オピニオン

2013年5月10日

リーダーシップとは?母性と父性から考える

昨今の北朝鮮ミサイル問題は、日本や韓国周辺のアジアの国民を不安に陥れ、その安全保障は危機に面している。私たち日本人は、当たり前の平和を信じ、その平和の中で戦後を生きてきた。しかし、その期間が長かったためか、それが揺らいできていることに対して鈍感になってしまってきている。上野動物園のパンダの妊娠兆候で、さらりとニュースの一面が書き換えられる平和な国、それが今の日本である。
どの時代においても、リーダーという存在が、人びとをどこに、どのように導いていくかを決定する。今、世界を不安に陥れている一人のリーダーは、金日成を祖父に、金正日を父に持ち、若くして一国の第一書記に就任した。
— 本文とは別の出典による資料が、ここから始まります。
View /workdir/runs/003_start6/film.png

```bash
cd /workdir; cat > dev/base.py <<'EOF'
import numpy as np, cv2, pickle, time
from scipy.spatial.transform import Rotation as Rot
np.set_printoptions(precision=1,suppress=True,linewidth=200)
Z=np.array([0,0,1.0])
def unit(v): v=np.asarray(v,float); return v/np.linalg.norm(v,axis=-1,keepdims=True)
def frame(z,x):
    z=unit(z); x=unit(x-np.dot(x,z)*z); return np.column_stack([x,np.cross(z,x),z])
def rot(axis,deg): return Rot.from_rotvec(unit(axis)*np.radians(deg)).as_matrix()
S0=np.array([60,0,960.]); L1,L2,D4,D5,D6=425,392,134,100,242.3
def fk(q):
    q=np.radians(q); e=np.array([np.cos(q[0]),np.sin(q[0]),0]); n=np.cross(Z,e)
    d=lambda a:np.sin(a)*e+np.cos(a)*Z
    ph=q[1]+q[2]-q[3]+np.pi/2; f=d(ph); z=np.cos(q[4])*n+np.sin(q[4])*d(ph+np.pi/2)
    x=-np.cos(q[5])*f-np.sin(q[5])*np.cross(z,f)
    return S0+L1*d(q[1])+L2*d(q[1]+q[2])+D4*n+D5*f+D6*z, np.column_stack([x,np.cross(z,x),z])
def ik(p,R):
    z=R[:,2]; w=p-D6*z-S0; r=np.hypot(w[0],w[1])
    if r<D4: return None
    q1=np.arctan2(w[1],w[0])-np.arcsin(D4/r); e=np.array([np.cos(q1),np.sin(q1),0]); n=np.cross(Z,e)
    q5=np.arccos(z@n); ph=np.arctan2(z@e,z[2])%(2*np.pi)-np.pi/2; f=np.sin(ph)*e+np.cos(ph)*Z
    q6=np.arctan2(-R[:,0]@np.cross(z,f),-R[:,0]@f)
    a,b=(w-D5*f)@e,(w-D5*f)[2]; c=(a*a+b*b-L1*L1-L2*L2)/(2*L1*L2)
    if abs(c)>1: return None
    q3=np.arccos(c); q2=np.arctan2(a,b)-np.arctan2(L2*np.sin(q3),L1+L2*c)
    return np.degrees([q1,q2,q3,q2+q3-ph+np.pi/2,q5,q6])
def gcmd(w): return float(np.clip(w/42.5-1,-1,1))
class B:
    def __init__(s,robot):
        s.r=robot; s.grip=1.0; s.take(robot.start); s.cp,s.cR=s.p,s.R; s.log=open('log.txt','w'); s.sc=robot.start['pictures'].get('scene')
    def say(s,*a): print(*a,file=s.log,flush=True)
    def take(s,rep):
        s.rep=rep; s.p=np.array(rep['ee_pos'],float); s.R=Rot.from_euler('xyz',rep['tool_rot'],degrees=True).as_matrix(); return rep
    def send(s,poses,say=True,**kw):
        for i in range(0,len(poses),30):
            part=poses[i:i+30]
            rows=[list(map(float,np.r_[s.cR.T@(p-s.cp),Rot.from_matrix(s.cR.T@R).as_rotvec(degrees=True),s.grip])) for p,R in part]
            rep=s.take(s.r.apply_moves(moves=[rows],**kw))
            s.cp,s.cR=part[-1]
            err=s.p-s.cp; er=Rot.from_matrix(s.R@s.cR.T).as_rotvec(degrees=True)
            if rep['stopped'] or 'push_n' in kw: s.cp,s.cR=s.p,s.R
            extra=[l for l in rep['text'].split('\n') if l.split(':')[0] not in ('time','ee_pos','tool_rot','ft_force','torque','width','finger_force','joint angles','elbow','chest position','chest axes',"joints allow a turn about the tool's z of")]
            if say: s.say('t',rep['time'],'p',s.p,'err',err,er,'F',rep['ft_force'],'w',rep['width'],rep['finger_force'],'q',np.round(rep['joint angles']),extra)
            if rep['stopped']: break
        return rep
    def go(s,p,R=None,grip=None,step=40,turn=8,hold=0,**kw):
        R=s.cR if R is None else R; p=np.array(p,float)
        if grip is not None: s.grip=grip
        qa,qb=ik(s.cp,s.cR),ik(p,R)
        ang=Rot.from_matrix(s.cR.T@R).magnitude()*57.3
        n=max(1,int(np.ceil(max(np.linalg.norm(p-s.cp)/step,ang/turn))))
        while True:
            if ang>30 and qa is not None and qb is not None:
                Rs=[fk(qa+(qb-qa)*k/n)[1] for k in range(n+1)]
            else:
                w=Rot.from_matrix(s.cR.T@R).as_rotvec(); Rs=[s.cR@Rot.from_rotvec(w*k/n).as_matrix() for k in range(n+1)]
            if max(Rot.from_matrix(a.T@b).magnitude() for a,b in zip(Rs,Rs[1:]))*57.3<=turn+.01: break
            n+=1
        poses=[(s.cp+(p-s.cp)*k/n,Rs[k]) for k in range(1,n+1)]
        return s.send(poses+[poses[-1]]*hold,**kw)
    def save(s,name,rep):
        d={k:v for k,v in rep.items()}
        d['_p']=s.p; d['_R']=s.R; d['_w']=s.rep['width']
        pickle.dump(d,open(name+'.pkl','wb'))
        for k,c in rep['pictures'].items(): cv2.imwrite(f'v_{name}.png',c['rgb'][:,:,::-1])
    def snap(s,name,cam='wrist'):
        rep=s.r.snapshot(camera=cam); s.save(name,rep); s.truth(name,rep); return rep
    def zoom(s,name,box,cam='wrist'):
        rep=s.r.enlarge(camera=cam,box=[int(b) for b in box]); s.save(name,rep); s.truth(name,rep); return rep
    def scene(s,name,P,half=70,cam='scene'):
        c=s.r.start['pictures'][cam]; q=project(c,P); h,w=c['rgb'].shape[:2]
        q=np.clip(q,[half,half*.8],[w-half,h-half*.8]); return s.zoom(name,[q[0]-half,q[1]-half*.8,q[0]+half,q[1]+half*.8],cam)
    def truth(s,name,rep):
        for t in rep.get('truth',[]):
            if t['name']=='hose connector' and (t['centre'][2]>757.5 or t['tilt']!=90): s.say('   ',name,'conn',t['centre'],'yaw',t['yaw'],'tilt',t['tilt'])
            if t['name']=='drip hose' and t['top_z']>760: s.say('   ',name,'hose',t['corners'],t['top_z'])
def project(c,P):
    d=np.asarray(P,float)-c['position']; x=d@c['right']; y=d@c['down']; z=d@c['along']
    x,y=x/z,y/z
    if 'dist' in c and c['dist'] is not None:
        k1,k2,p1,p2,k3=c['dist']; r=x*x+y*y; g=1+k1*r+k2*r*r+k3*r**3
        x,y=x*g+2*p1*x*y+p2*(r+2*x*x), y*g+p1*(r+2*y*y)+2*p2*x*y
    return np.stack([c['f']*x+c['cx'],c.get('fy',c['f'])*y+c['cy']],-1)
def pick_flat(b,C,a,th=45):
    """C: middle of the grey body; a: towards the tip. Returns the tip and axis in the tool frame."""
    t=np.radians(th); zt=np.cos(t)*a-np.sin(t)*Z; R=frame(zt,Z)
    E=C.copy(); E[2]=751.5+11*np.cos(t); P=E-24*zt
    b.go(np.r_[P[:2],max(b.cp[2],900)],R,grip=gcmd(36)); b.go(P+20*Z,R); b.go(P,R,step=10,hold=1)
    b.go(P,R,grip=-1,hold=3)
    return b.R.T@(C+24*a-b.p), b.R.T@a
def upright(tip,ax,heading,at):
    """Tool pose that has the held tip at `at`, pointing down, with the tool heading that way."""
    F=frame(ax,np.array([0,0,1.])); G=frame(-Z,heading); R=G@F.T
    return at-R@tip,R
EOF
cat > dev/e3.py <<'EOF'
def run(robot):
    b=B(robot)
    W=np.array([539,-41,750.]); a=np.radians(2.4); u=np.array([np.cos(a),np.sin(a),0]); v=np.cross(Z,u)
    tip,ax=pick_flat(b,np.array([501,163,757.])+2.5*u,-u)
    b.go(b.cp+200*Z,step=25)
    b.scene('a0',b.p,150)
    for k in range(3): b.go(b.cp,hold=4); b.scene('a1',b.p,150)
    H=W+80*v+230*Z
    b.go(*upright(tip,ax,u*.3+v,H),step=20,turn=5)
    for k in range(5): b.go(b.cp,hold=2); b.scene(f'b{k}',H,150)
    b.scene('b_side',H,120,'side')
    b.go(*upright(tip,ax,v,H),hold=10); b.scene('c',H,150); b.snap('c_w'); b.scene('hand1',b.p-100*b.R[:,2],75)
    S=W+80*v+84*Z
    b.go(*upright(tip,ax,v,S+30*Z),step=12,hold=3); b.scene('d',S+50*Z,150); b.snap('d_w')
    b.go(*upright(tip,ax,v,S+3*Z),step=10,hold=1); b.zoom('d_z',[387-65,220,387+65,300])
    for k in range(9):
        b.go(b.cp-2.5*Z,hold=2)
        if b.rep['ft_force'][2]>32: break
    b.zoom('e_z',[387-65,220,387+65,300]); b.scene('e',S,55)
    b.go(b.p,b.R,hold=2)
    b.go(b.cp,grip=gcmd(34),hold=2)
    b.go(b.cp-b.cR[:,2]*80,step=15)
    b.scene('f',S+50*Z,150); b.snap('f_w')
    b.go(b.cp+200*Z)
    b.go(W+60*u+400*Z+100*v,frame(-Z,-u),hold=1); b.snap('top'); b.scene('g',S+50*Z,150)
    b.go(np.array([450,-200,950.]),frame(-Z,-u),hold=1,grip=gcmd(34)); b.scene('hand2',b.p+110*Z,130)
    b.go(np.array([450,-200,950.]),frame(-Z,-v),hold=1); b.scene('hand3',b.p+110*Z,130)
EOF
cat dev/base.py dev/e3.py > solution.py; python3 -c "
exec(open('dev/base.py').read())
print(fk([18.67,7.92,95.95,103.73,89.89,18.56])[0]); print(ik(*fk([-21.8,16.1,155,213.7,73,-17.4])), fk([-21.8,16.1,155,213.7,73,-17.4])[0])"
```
そしてまもなく、国の(権)力を、祖父と父が示したように、軍事的武力というものを見せつけることで、威厳を保とうとしている。この新たなリーダーが暴走を始めた。
リーダーシップとは、組織や集まりの中で発揮されるパーソナリティーのことである。では、私たちが求める理想のリーダーシップとは、何であるのかを考えてみた。私は、その条件として、「寛容的な」という母性的なリーダーシップと「規範的な」という父性的なリーダーシップが共存して発揮されることが望ましいと考える。このことは私の専門とする幼児教育の中にも、とても大切な領域として捉えられている。人が人を育てていくなかで、養育者は第一番目に寛容で慈悲にあふれた受容によるパーソナリティーで、安らぎと信頼を与え、次に広く社会に目を向け、規範的な指導を行うことによって自分の欲動を制御し、うまく道筋をつけ外へと向かう認識と意思の力を育む。こうして人は望ましい方向へと育っていくのだ。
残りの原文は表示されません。